The Bangko Sentral ng Pilipinas (BSP) remains unfazed by the surprise tapering this week of the US Federal Reserve’s massive bond-buying program, saying there is little need to adjust current monetary settings.
BSP Governor Amando M. Tetangco Jr. welcomed the Fed’s decision to cut its asset purchases by $10 billion to $75 billion starting January, describing the present state of the US economy as a “return to normalcy.”
“This means the US economy is growing with some traction setting in, which in turn is positive for trade in emerging markets,” Tetangco said on Thursday.
“The Philippine fundamentals remain solid and policy settings continue to be appropriate. The BSP is watching developments if there is any need to fine-tune policy,” he explained.
The US Federal Reserve defied expectations this week when it announced a reduction in its unprecedented bond-buying program amid signs of a more solid recovery of the world’s largest economy.
“The improvement in economic activity and labor market conditions over that period [is] consistent with growing underlying strength in the broader economy,” the Fed’s policymaking body, the Federal Open Market Committee (FOMC), said on Thursday Manila time.

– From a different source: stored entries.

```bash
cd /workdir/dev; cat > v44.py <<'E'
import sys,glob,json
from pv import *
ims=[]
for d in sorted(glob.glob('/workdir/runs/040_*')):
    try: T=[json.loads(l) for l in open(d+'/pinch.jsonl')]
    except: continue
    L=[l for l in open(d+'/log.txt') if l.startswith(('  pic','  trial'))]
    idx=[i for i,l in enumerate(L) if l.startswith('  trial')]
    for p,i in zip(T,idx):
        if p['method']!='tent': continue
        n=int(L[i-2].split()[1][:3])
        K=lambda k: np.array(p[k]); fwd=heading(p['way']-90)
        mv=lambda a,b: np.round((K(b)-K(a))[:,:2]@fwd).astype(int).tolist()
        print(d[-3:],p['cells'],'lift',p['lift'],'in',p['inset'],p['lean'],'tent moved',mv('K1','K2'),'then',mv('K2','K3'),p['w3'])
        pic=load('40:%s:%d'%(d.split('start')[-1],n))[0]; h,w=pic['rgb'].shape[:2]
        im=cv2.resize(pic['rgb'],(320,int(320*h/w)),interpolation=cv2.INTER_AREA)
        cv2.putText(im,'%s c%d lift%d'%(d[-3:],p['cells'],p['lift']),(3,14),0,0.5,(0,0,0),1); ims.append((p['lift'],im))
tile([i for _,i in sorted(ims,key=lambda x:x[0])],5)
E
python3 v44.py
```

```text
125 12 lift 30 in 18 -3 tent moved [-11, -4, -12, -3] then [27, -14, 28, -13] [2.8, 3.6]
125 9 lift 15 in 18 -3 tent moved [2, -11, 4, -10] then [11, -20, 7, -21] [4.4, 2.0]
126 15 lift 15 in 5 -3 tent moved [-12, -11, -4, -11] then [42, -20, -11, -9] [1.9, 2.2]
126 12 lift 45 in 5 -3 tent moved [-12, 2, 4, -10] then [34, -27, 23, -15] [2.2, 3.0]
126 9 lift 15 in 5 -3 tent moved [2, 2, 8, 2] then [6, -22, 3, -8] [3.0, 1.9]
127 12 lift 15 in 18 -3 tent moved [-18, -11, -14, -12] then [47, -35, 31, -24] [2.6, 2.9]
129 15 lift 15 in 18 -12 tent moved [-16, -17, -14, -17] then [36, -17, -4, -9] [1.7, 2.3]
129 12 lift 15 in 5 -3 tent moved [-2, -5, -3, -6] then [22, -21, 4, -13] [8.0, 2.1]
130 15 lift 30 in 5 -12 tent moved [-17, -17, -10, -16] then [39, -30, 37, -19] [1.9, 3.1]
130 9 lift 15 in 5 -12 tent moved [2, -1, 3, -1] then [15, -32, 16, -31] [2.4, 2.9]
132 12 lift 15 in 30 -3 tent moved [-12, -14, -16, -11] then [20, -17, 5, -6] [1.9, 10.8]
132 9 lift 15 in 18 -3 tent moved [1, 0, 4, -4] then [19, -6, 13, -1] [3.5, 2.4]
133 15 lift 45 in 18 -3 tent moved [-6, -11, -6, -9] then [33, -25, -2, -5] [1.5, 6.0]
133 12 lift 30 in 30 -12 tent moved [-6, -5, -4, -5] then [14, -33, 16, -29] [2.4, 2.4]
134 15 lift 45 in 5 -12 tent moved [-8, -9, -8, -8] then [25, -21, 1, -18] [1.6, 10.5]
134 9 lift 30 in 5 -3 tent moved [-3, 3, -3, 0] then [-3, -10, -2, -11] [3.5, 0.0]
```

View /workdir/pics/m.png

The FOMC said it would slow down its monthly purchases of asset-backed securities and US treasuries by $10 billion to $75 billion. The tapering of this form of monetary stimulus, otherwise known as quantitative easing (QE) program, aims to let the US economy stand on its own two feet.
The US economy grew at a faster-than-expected 3.6 percent in the third quarter of this year. Unemployment also fell to 7 percent, the lowest since 2008.
“It was unexpected, but the source of volatility in the market was really the taper. Now that it’s happened, there’s less to worry about,” BDO chief market strategist Jonathan Ravelas told the Inquirer.
What market players in the Philippines should watch, Ravelas said, would be the US economic recovery, whether it would continue to speed up. Should the US recovery gain speed, the Fed could start scaling back its monetary stimulus by an even faster rate.
Tetangco meanwhile said a stronger US economy would lead to higher demand for products manufactured in Southeast Asian countries like the Philippines.
The BSP earlier this week said emerging market currencies like the peso, which have appreciated this year due to the abundance of dollars in the foreign exchange markets, could also weaken as the Fed tapers its QE.
A depreciating currency will increase the peso value of remittances sent home by overseas Filipino workers, supporting domestic spending in the country. It also makes the country’s exports cheaper.
But according to the Economic and Social Commission for Asia and the Pacific (Escap), the Philippines is likely to be one of the hardest hit countries by the Fed’s decision to reduce its stimulus program.
Escap, a unit of the United Nations, said the tapering could chop off as much as 1.3 percentage points from the economic growth rate of the Philippines, Russia, Malaysia and Thailand.
The easing of the US stimulus program is expected to trigger the withdrawal of portfolio funds from emerging markets. The hardest hit countries are the ones whose capital markets are governed by liberal regulatory policies, relying substantially from US portfolio investments.
In its year-end report released Thursday, Escap said developing countries in Asia and the Pacific could post an average growth of 5.6 percent in 2014 from the projected 5.2 percent this year.
The Philippines alone is projected to grow by 6.7 percent, slightly slower from the estimated 7 percent for the year.